As for the rest of the actors, Alan Cumming gives a nice comic book villain performance as Loki, even though he’s constantly being dressed in a variety of wacky disguises as he attempts to track down the mask baby. Of course this does raise a few questions, firstly is why? Nobody has seen him before and he has godly powers, so why put on a ridiculous outfit when visiting the various houses? He could surely just do whatever he wanted to? Secondly, a few films back on this list, we learnt that whenever a god leaves a mask on Earth he leaves a guardian to protect it (often with powers not normally associated with the animal they’re named after). So where was the Viking throwing babies from windows seeing if they’d bounce (the mask baby would) just like in Pumaman? Isn’t this the norm these days?

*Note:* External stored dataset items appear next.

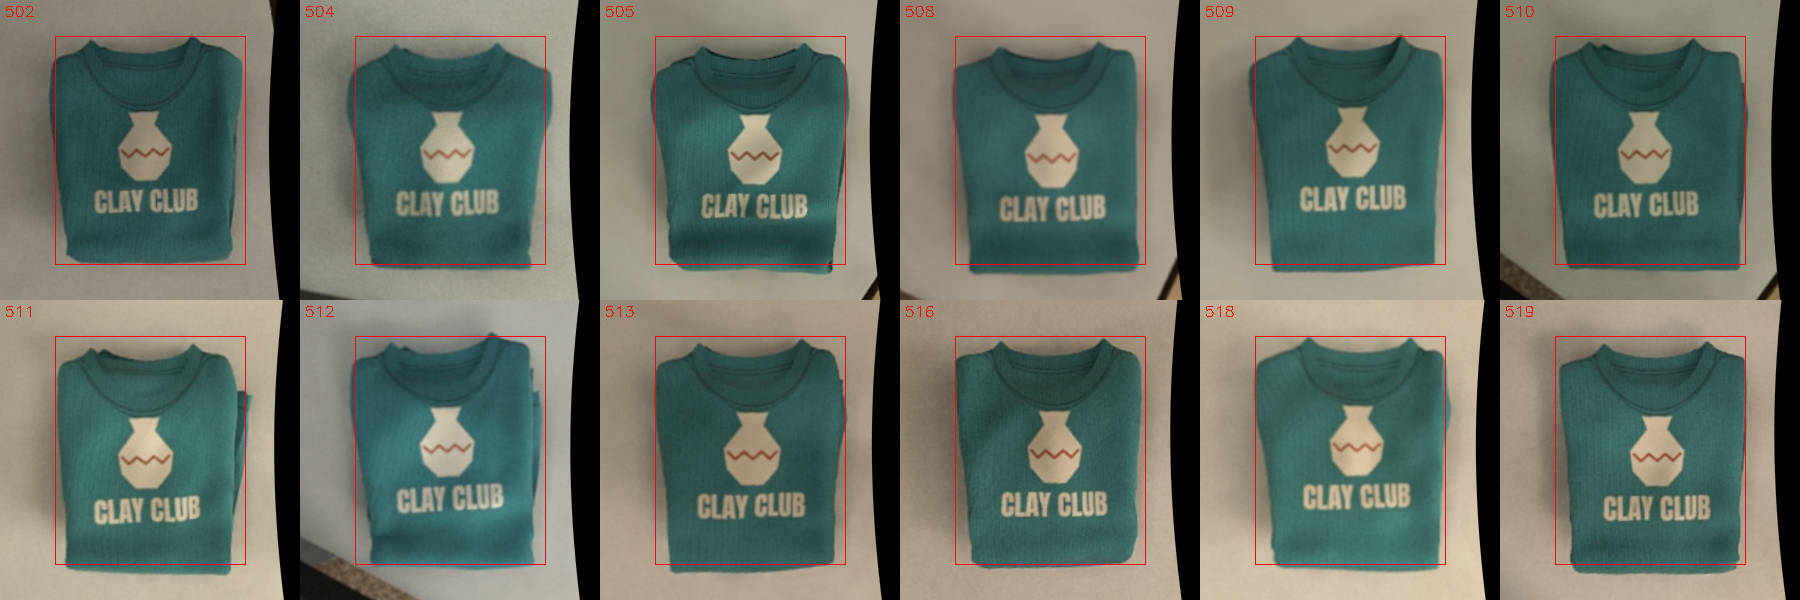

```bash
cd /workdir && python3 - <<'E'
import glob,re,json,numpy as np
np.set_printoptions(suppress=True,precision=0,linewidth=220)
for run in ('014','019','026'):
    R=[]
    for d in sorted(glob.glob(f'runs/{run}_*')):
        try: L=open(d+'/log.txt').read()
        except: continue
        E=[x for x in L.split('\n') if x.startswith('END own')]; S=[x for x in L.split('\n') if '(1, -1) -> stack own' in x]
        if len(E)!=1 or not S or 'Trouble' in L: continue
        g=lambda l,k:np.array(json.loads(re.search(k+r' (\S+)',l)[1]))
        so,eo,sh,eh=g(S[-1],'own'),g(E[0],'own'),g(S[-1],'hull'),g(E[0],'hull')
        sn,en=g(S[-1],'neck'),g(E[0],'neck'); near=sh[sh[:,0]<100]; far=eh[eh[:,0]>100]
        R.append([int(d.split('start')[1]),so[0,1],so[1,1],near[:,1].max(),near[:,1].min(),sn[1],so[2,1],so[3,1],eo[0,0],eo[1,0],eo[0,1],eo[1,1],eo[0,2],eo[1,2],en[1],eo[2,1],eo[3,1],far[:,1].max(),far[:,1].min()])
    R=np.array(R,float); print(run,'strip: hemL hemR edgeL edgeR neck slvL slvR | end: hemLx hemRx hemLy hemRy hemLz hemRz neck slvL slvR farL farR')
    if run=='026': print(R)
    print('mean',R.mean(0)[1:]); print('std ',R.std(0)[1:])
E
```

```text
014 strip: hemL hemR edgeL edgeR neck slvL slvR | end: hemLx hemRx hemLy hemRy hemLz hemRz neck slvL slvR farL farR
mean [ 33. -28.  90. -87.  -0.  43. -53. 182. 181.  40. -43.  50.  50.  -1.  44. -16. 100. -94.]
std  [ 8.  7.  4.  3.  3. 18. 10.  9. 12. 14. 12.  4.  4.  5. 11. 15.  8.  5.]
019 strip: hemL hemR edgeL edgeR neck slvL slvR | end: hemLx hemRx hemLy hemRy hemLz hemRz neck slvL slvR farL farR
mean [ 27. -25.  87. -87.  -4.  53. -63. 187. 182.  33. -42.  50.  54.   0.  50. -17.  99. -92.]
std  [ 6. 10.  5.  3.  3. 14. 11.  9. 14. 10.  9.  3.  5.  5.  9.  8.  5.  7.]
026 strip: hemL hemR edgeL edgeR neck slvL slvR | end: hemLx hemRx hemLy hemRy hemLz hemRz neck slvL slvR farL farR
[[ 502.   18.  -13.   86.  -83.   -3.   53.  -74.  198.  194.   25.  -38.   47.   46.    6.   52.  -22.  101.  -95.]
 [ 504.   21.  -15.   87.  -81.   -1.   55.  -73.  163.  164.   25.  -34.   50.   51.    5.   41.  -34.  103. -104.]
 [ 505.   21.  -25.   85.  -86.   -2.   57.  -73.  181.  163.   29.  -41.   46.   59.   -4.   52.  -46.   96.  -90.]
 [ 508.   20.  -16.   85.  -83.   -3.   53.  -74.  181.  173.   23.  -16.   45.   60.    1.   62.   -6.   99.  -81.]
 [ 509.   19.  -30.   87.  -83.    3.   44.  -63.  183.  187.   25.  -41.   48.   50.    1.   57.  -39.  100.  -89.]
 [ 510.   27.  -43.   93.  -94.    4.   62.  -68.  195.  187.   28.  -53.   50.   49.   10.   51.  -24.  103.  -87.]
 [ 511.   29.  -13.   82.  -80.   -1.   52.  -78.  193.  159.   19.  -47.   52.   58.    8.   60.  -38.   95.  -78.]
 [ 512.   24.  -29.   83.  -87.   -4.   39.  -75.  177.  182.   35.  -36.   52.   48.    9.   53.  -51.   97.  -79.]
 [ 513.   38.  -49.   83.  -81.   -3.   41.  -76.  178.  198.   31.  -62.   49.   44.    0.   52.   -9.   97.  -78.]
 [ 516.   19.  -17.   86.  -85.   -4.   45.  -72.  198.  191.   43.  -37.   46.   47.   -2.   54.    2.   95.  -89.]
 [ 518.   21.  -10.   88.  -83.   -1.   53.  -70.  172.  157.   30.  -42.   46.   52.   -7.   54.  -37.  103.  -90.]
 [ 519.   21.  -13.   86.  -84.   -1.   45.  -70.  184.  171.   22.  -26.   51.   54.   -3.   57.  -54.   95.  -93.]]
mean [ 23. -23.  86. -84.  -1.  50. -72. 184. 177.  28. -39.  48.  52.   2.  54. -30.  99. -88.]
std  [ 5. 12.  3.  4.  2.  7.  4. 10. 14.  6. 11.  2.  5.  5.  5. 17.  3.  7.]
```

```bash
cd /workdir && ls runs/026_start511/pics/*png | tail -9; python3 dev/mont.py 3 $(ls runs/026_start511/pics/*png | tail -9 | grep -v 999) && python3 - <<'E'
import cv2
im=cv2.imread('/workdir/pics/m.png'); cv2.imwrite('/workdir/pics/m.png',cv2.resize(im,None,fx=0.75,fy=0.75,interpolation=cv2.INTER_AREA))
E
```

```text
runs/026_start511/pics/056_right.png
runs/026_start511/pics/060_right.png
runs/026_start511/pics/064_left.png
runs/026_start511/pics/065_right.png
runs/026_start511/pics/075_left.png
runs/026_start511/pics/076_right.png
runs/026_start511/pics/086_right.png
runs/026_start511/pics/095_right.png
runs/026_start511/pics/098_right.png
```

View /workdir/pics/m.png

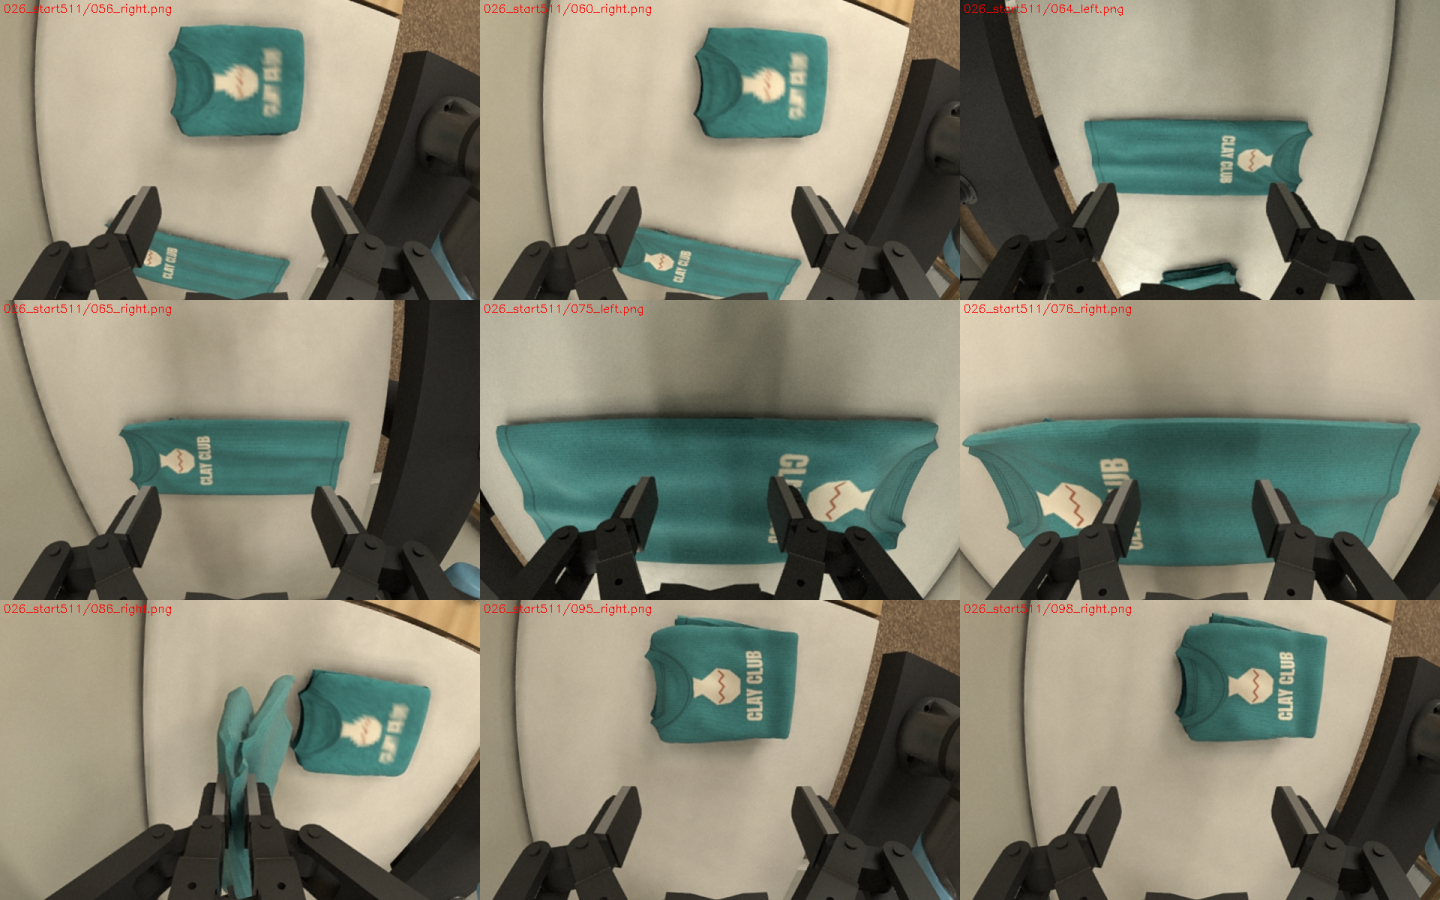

Traylor Howard doesn’t really do much in the movie, and Stephen Wright (as Avery’s boss, Daniel Moss) is pretty forgettable. Bob Hoskins plays a small cameo role as Odin. Of course Hoskins is an actor who’s had previous experience acting in a movie alongside flat, lifeless characters, who nonetheless featured among their number someone that all the boys fancied even though they knew that they really shouldn’t. But the less said about his cameo in Spiceworld, the better…

The general look of the movie, from sets to costume actually has a really nice comic book feel to it. No matter how much you hate this movie, you can’t deny that it’s well designed at least. The worst part of the design for me was Kennedy’s version of The Mask. Whilst Carrey’s version was faithful to the original comic and looked impressive in it’s simplicity, Kennedy’s version is saddled with a oversized comedy chin and crappy plastic orange wig that looks like it’s from a live action Dragon Ball Z.
Honestly I can’t recommend you track it down and watch it, and would suggest that you watch the original instead (or the Looney Tunes classic One Froggy Evening which would basically save you nearly an hour and a half of you're life), but if you do find yourself watching this movie for some reason, then just take it for what it is. It may be pretty badly acted, and Jamie Kennedy may not be a patch on Jim Carrey, but it’ll probably be enough to keep the kids quiet on a rainy Sunday. Whilst this may not be a great movie, it’s the first comedy we’ve watched on this list that I’ve genuinely laughed at, and for that reason I don’t think it deserves to be this low down, if it deserves to be on the list at all.